The philosophy of information is a new area of research. We didn’t study it when we were students, partly because we didn’t realise that the glasses were on our noses. There’s a lot of philosophy from the ancient Greeks to the present day that discusses what we now think of as the philosophy of information, it’s just that it wasn’t called that, and the focus of our society, our cultural interest, wasn’t on this particular concept. But in ethics, for instance, when you discuss what it takes to make the right decision, it takes a well-grounded rational, well-informed agent. In Epistemology the foundation of knowledge requires some initial of information that you need to justify, warrant, and support. And so on. The philosophical discourse has always included an interest in what we would today call information.

When I was a graduate student, I was looking for a way of discussing some of the contemporary issues of information technology from a philosophical perspective that would be well informed by past relevant theorizing. I came across a paper by Karl Popper entitled “Epistemology without the knowing subject,” and all of a sudden I realised that if you take the knowing subject away from epistemology all you’re left with is information. If you take away Mary from ‘Mary knows that p’ all that’s left is ‘that p’, and ‘that p’ is just that piece of information. Similarly ‘Paris is the capital of France’ or ‘a piece of toast’ or ‘water is H2O’ are just information. What I found wasn’t entirely unprecedented, but it was a new perspective on classic issues that could engage with the problems of our time, namely the philosophy of information.

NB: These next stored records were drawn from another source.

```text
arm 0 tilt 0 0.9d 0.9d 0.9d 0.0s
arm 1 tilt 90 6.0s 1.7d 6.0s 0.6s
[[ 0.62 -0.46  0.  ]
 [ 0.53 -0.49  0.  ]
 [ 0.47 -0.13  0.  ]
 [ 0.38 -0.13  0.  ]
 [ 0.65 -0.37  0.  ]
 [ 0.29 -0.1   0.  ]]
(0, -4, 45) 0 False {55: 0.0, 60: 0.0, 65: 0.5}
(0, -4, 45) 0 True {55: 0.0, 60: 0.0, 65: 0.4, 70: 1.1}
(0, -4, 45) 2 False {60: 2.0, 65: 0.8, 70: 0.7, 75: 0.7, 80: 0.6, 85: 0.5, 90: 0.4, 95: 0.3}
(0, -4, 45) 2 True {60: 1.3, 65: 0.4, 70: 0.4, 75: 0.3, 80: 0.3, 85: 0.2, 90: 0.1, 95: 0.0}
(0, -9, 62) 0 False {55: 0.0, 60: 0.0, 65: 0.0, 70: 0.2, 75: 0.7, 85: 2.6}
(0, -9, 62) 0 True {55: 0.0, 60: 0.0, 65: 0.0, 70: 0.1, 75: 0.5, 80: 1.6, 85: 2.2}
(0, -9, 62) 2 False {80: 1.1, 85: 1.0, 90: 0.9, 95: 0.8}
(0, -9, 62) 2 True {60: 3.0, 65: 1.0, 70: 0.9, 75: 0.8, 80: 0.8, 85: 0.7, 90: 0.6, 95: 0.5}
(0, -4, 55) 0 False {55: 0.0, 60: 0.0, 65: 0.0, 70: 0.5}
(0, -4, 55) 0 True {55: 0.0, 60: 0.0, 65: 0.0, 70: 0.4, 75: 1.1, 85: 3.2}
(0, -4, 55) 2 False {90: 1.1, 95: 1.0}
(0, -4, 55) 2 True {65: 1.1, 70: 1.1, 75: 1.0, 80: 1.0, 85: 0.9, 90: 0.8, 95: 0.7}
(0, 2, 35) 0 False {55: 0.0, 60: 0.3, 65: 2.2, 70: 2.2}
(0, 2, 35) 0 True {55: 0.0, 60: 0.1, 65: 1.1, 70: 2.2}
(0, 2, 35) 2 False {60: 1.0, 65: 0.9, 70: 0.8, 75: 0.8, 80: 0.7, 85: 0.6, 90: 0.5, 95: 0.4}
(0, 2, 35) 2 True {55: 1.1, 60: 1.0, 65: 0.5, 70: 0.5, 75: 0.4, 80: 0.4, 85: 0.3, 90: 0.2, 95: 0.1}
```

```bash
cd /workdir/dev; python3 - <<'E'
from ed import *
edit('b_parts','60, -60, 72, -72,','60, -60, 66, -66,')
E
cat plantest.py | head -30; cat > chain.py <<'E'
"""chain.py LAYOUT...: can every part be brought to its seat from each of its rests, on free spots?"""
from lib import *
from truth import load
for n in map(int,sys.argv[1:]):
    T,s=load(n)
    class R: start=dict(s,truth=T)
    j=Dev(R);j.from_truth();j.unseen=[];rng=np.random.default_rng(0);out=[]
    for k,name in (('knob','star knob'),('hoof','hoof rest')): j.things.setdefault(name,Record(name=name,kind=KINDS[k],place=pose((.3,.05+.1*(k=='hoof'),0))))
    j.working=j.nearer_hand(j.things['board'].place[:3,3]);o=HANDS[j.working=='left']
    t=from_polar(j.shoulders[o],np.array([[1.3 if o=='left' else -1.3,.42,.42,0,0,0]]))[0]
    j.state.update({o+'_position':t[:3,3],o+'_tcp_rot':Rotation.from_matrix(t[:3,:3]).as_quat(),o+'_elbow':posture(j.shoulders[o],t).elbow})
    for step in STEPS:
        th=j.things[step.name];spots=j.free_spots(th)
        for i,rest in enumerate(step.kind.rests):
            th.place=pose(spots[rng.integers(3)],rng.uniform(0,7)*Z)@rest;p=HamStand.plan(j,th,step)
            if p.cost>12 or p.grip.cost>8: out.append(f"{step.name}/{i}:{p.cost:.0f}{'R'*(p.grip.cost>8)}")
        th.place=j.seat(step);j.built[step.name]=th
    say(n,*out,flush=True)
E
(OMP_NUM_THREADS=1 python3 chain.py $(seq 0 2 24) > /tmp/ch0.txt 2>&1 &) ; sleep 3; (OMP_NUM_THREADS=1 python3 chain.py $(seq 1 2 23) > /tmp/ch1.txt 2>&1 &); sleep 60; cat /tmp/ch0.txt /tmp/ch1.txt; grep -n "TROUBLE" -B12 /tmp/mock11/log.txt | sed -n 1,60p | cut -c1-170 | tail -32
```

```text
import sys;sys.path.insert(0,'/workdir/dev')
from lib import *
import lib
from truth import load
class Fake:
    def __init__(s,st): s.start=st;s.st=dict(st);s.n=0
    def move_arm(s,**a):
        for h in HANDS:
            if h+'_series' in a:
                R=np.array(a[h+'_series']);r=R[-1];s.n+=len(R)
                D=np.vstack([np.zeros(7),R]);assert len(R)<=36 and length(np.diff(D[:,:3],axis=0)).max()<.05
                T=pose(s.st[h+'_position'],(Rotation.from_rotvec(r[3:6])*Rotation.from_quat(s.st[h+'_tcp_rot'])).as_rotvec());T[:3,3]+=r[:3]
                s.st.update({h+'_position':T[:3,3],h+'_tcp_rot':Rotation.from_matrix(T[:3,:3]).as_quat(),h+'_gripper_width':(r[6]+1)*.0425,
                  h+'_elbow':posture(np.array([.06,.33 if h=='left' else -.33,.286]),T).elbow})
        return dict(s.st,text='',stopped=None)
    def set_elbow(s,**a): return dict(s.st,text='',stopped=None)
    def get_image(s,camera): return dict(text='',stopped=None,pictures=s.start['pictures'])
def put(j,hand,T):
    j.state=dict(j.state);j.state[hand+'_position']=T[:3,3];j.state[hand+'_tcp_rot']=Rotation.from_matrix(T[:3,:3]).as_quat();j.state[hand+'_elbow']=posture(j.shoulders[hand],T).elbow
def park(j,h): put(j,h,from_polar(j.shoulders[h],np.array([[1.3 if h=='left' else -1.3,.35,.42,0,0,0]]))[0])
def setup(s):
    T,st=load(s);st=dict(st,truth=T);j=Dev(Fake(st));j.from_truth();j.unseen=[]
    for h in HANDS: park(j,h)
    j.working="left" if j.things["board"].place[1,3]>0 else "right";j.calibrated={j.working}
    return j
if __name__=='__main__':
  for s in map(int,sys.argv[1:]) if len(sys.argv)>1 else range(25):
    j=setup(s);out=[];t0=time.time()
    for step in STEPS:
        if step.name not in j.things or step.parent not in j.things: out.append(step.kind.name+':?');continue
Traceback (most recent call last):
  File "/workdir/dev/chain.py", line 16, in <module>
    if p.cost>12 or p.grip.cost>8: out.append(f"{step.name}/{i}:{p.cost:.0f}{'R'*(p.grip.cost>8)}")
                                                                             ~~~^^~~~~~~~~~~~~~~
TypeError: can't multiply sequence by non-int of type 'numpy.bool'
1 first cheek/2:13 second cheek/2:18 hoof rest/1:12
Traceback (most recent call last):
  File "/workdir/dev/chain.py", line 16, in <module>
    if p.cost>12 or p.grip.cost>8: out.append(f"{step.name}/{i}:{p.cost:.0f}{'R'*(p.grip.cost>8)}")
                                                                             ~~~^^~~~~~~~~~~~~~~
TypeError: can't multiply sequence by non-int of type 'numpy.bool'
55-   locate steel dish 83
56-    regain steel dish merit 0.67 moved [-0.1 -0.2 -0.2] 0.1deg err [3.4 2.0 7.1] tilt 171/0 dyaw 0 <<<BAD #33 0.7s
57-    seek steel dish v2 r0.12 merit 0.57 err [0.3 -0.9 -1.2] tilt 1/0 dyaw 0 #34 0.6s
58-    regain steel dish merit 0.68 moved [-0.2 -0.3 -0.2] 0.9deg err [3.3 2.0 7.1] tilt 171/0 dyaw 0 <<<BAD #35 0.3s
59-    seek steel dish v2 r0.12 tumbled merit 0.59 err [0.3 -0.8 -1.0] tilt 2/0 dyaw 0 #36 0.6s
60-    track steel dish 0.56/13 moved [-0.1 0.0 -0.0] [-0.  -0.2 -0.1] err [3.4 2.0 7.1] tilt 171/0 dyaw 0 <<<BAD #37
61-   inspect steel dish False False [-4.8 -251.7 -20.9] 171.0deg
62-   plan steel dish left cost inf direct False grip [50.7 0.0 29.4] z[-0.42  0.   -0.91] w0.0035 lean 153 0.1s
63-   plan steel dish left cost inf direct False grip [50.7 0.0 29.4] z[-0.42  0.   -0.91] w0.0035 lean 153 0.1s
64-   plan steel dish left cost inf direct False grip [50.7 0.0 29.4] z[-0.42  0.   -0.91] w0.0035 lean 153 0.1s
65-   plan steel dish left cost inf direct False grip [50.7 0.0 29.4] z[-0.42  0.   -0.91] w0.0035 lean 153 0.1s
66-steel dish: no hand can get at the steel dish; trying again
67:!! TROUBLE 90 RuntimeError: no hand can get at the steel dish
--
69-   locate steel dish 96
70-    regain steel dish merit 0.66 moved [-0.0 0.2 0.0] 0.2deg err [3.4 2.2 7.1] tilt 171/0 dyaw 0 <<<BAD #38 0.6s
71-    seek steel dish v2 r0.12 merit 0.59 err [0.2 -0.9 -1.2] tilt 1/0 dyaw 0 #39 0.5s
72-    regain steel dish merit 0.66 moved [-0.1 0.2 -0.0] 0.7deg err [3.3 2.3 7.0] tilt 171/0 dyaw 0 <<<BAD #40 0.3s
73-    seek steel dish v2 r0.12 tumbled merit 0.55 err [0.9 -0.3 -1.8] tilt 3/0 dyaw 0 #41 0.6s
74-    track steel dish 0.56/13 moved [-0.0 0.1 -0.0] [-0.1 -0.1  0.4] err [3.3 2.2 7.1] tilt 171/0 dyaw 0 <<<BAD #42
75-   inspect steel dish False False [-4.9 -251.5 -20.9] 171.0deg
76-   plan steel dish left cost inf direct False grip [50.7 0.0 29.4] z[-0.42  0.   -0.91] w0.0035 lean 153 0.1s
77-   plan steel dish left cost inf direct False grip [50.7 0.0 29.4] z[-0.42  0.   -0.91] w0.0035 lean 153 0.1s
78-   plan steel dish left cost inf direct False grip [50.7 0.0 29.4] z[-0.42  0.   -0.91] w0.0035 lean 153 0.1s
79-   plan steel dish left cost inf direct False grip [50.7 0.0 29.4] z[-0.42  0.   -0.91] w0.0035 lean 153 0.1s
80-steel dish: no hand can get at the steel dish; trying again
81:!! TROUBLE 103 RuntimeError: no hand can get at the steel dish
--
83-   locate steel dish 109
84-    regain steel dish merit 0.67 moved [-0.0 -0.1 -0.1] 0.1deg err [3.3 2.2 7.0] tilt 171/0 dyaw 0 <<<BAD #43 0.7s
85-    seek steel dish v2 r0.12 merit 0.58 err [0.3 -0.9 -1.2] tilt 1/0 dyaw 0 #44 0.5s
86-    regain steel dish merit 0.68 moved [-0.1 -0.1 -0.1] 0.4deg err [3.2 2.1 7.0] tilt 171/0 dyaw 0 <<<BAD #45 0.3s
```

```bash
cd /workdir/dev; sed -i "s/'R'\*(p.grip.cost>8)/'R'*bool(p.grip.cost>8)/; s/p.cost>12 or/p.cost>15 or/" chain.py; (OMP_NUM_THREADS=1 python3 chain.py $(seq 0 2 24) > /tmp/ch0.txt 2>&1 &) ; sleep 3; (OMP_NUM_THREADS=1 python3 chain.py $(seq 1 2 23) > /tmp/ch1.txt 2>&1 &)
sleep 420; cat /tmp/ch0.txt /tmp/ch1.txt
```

So it sounds as if you are saying that there’s been an ‘informational turn’ in philosophy, almost like the linguistic turn in the 20th century, and that it’s triggered a new understanding of philosophy’s past, this time inspired by digital technology. 

That’s a very nice way of putting it. In the same sense that we’ve been doing philosophy about language forever – it’s not like there’s no philosophy of language in Plato, in Aristotle, and in Thomas Aquinas, it’s just that it wasn’t called ‘philosophy of language’, and meaning wasn’t the central issue – likewise, the philosophy of information has been there since day one, it’s just that it wasn’t described in those terms, it wasn’t the main focus. I inherited from my postdoctoral mentor Michael Dummett a very nice, perhaps oversimplified picture of the history of philosophy, which is this: ancient philosophy was more concerned with the nature of things and therefore hugely concentrated on ontology and metaphysics. That continued all the way through the Middle Ages. Then came modernity as the age of the centrality of epistemology, the philosophy of knowledge. Then contemporary philosophy, from Wittgenstein onwards, has had as its central idea the philosophy of language: questions about meaning, semantics. In short, philosophy about reality, philosophy about our knowledge of reality, and then philosophy of the language of our knowledge of reality. To this oversimplified caricature we could add another stage: the information turning point. Not what reality is, not what we know about the nature of reality and what it is, not focused on just the means through which we make sense of our world through reality, but rather the technological and informational framework within which we make sense of our knowledge of reality.

“If you take the knowing subject away from epistemology all you’re left with is information.”

People who don’t know much about the history of philosophy complain that we never solve problems. I would like to invite them to eat a steak made from a woolly mammoth and then tell me there has been no progress in cuisine. Of course there has been progress, it’s just that it isn’t the same kind of progress that you find in science. Likewise in philosophy, we do things differently, and I would say we now do things better. It’s just that the previous chapters have not been erased. We just accumulate new chapters. So the fourth chapter in this particular history is the philosophy of information understood as something more central, from our perspective, and for our time. And mind that the same people who complain about philosophy tend to forget that we shall be studying good contemporary philosophy in a thousand years when good contemporary science will have been superseded.


Of course your caricature of the history of philosophy misses the crucial part which is that, at least from Socrates onwards, the question of how we should live has been central. It’s interesting how you personally have been drawn in from your work on the philosophy of information to moral and political debates about privacy in the age of the Internet as an advisor to Google on the so-called ‘right to be forgotten’.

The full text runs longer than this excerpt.